Aurora berjalan menuju halte yang sudah tampak ramai oleh orang-orang. Dia duduk di kursi panjang yang disediakan sambil menunggu bus. Untuk mengisi waktu, Aurora membaca novel yang baru saja dibelinya beberapa hari lalu.
Tak lama kemudian, bus yang dinantikannya akhirnya tiba. Aurora berdiri dan melangkah masuk ke dalam bus dengan cepat.
Dia memilih duduk di kursi dekat jendela. Setelah melepaskan tas dari pundaknya dan meletakkannya di pangkuan, matanya tetap tertuju ke luar jendela, menyaksikan kendaraan yang berlalu lalang di jalan.

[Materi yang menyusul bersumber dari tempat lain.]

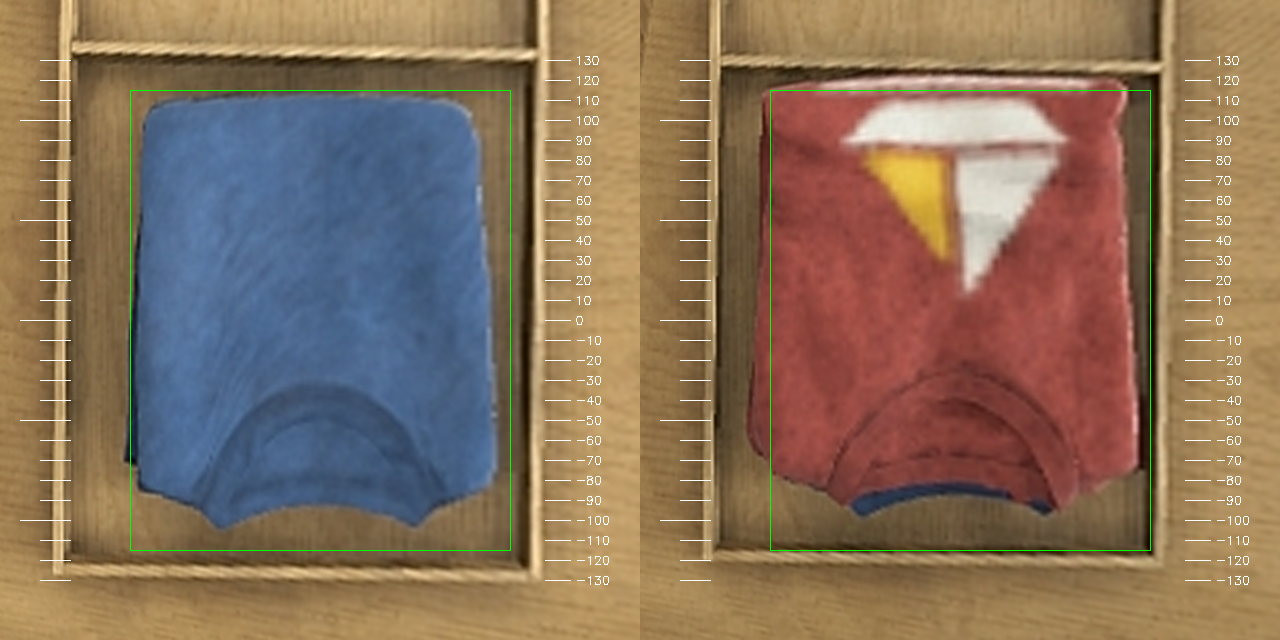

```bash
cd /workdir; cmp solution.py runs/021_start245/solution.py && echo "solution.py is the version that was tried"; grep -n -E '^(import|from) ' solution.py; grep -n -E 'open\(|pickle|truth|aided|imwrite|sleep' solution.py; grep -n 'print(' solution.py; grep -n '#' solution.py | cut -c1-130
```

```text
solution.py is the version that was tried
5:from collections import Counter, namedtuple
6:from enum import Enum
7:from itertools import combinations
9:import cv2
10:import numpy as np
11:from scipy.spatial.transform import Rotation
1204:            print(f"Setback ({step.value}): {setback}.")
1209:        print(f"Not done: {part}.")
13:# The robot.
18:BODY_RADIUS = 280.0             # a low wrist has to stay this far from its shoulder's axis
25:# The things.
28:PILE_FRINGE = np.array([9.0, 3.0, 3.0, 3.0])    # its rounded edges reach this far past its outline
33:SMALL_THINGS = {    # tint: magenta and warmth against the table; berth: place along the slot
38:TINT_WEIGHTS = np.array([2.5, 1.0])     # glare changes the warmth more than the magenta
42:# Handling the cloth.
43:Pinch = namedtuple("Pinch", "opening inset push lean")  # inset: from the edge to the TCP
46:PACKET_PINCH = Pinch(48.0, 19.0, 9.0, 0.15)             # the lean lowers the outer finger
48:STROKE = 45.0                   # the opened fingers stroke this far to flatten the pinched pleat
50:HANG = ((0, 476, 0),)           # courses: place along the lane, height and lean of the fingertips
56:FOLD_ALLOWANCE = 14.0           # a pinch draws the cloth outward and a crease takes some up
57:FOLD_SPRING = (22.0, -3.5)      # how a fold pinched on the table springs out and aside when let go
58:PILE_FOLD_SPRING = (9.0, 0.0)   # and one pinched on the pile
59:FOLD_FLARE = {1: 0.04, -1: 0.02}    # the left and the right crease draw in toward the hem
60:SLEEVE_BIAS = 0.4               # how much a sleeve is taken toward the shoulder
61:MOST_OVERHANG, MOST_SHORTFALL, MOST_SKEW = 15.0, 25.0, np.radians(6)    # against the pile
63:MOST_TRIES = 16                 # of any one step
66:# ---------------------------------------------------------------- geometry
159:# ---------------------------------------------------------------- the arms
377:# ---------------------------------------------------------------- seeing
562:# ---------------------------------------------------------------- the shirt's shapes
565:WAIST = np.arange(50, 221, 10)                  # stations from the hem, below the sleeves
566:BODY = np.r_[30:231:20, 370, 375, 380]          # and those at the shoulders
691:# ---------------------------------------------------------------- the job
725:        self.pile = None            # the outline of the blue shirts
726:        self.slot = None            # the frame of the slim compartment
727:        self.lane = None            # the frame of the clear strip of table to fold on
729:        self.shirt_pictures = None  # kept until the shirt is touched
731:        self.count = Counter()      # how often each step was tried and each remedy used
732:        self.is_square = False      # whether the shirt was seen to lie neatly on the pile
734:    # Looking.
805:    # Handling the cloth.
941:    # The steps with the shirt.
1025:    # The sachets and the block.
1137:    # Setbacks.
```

Lima belas menit kemudian, Aurora akhirnya sampai di sekolahnya. Setelah membayar dan turun dari bus, dia langsung melangkah masuk ke halaman sekolah.
Seperti biasa, di koridor sekolah, Aurora berjalan dengan wajah datar. Tidak ada yang heran dengan penampilannya; "ice girl" adalah julukan yang tepat untuknya. Semua orang yang berbicara dengannya biasanya langsung menyerah atau merasa enggan melanjutkan percakapan, karena Aurora hanya menjawab pertanyaan yang dianggap penting dan biasanya dengan satu atau dua kata.
"Pagi, my ice girl!" sapa Mavendra tiba-tiba, membuat Aurora menoleh ke arahnya.
Aurora mendengus sebal, tanpa menjawab sapaan dari cowok di depannya itu.
"Nanti lo ada acara apa enggak? Kalau nggak ada, ikut gue, yuk?" ajak Mavendra sambil menaik-turunkan kedua alisnya.
"Gue sibuk," jawab Aurora dengan nada tak bersemangat.
"Sibuk apa?" tanya Mavendra penasaran.
Aurora mengedikkan bahunya tanpa menjawab lebih lanjut dan langsung berjalan meninggalkan Mavendra di koridor.
"My Mine, you mau kemana?!" teriak Mavendra, mencoba mengejar.
Sesampainya di kelas, Aurora segera duduk di bangkunya yang berada di pojok kanan. Ia meletakkan tas di bawah meja, lalu merebahkan kepalanya di meja dengan tanda lelah.
Pagi, Ra," sapa Nina sambil duduk di sebelah Aurora.
Aurora mendongak dan menatap sahabatnya. "Pagi."
"By the way, tadi gue nggak sengaja liat lo ngobrol sama Mavendra. Tumben banget, bias—"
"Apa? Gue terpaksa, Na," sahut Aurora dengan nada berat sambil menghela napas panjang.
"Maksudnya? Gue belum ngeh, Ra."
"Aneh tuh anak, tiba-tiba ngeklaim gue jadi pacarnya."
Brakkk!
Semua orang di kelas terlonjak kaget mendengar gebrakan dari Nina. Sementara Nina hanya tersenyum, memandang sekeliling dengan santai.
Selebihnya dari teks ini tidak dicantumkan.